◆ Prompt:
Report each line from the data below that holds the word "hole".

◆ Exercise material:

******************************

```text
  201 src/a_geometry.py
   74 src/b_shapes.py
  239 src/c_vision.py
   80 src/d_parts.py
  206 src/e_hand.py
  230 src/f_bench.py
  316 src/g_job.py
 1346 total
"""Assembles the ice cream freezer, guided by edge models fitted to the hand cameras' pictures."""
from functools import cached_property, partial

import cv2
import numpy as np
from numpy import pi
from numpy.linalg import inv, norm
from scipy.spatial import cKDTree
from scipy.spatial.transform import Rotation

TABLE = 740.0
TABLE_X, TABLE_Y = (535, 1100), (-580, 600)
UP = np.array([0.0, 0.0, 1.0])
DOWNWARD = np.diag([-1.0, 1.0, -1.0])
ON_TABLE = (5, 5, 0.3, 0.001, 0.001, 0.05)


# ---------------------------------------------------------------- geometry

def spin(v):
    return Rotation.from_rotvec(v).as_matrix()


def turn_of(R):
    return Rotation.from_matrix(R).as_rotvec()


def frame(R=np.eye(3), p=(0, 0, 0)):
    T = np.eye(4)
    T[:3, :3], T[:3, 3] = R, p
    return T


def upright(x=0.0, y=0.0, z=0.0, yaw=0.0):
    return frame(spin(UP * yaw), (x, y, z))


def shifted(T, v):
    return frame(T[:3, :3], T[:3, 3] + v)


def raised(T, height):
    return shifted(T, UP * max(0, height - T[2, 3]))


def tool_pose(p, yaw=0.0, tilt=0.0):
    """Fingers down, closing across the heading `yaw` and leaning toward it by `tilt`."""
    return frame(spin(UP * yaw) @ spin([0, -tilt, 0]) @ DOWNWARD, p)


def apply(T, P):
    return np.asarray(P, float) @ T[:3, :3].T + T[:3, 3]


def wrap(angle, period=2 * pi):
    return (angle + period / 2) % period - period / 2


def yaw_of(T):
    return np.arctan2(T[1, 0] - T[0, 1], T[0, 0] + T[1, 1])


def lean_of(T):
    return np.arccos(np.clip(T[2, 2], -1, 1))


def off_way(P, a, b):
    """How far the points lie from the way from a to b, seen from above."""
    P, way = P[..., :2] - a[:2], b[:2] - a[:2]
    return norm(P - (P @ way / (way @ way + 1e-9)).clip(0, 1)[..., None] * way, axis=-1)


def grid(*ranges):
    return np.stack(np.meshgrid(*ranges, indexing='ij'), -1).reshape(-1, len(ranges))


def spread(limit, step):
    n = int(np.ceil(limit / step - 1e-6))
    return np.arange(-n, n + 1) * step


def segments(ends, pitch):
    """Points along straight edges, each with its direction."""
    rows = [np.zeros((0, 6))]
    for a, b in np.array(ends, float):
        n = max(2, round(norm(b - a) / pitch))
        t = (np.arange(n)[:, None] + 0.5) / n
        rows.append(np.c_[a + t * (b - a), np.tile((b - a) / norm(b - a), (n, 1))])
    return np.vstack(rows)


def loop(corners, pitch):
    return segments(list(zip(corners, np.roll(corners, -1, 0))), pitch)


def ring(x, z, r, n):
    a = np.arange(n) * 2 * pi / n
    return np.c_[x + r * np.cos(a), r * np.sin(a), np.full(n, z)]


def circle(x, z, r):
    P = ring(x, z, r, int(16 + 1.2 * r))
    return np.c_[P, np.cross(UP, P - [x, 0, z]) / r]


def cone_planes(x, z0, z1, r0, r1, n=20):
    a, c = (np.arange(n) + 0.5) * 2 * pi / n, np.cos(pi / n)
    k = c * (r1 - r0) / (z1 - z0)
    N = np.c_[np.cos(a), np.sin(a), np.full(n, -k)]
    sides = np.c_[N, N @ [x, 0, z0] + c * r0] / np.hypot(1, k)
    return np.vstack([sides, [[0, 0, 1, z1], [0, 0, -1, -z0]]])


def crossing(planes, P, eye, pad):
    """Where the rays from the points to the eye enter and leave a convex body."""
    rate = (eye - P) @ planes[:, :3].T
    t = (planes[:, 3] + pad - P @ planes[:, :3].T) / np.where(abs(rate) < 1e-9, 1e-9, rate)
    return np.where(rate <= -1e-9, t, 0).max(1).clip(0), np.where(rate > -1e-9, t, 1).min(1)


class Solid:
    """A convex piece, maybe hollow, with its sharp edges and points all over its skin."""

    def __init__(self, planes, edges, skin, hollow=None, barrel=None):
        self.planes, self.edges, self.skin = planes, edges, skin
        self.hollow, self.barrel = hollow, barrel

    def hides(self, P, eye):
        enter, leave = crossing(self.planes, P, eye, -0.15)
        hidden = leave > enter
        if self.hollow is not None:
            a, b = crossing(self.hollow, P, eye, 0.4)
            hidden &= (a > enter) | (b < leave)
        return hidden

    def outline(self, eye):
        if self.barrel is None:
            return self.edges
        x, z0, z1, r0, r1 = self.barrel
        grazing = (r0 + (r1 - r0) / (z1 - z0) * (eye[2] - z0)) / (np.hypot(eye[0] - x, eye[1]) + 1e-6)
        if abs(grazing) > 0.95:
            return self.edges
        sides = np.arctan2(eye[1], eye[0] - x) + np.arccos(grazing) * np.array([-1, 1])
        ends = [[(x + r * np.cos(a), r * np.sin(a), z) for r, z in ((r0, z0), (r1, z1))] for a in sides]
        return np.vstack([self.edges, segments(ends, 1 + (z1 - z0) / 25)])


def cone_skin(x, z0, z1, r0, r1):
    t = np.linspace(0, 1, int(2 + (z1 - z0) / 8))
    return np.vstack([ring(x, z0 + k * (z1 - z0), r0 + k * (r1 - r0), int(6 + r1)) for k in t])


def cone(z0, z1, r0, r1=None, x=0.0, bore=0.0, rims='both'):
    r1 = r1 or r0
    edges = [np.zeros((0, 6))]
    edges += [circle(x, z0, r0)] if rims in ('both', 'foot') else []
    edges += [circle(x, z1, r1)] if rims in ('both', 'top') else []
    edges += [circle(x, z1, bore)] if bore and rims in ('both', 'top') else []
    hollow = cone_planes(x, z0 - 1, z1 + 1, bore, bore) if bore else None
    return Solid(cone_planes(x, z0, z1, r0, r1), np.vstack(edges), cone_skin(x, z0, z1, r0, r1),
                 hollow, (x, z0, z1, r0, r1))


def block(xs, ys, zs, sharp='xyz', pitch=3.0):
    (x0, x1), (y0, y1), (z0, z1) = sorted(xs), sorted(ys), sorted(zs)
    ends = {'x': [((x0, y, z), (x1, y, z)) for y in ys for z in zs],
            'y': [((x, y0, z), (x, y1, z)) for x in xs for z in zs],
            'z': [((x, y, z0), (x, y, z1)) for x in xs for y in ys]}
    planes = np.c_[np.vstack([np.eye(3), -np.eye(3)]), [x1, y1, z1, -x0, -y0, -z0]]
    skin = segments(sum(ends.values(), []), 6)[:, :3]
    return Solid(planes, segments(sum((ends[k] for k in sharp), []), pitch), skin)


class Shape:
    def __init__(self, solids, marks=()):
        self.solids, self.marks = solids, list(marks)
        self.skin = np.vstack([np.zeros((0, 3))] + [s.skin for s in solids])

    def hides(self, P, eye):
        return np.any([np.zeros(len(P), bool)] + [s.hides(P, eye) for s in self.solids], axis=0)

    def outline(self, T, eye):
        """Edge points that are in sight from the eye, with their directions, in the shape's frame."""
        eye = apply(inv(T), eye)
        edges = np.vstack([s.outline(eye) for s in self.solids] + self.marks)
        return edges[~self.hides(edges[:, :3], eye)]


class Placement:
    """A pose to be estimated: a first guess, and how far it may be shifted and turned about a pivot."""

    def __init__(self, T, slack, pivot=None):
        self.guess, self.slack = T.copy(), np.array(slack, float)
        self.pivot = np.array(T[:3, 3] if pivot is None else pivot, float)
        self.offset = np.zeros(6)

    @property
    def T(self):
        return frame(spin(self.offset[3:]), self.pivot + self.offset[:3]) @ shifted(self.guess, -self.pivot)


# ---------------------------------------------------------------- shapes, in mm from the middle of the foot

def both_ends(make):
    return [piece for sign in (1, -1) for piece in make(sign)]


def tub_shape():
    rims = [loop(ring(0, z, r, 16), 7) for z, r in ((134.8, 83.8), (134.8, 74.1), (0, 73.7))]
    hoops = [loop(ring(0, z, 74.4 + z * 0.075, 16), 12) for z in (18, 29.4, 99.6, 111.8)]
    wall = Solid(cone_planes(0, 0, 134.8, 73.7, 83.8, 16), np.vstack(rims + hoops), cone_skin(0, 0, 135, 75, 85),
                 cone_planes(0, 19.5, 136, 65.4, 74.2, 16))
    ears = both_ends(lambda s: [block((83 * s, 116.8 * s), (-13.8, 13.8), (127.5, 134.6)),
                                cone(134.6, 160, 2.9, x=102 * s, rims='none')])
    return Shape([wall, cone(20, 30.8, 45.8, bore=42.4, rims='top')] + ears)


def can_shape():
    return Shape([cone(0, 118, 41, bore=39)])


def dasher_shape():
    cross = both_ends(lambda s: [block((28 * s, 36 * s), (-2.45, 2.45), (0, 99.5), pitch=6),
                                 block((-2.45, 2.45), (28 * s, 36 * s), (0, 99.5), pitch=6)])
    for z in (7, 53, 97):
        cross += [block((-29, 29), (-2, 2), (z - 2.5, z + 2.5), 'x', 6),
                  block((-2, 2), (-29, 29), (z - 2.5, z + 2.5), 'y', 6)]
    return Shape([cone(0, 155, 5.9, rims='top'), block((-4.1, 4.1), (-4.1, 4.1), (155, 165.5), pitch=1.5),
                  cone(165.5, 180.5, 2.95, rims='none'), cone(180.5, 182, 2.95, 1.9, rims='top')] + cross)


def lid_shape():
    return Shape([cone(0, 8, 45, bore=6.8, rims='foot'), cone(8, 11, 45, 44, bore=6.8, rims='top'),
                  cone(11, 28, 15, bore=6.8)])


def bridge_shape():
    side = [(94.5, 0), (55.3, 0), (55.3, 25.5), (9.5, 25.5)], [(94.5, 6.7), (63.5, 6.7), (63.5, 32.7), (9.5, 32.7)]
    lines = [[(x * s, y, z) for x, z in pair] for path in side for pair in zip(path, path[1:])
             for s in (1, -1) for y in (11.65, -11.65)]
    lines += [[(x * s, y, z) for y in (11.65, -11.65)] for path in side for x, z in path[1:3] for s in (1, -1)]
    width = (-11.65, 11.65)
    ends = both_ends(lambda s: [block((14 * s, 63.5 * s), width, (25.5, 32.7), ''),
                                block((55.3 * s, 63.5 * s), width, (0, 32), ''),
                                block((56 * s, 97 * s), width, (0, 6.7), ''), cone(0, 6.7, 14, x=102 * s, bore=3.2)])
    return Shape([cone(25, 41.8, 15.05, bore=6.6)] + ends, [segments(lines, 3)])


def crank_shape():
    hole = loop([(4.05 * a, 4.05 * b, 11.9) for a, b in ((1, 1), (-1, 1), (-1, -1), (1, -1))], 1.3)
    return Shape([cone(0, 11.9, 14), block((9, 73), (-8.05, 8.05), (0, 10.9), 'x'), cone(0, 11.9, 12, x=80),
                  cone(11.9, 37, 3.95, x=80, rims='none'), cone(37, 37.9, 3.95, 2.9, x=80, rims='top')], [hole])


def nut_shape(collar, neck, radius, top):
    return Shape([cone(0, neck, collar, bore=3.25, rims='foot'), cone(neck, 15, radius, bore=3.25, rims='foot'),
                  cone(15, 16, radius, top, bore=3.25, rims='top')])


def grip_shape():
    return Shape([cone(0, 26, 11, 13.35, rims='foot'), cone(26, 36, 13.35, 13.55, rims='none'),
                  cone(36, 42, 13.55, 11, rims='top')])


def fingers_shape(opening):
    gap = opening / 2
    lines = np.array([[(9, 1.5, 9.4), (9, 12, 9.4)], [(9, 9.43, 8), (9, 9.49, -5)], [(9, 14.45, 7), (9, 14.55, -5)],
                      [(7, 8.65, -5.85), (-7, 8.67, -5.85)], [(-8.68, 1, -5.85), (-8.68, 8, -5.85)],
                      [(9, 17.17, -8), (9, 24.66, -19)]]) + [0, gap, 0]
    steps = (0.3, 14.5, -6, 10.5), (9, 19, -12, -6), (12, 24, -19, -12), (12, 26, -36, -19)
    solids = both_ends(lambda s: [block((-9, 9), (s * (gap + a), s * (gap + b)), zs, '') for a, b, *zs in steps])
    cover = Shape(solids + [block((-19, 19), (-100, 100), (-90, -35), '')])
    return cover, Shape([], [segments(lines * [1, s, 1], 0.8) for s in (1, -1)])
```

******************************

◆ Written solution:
    hole = loop([(4.05 * a, 4.05 * b, 11.9) for a, b in ((1, 1), (-1, 1), (-1, -1), (1, -1))], 1.3)
                  cone(11.9, 37, 3.95, x=80, rims='none'), cone(37, 37.9, 3.95, 2.9, x=80, rims='top')], [hole])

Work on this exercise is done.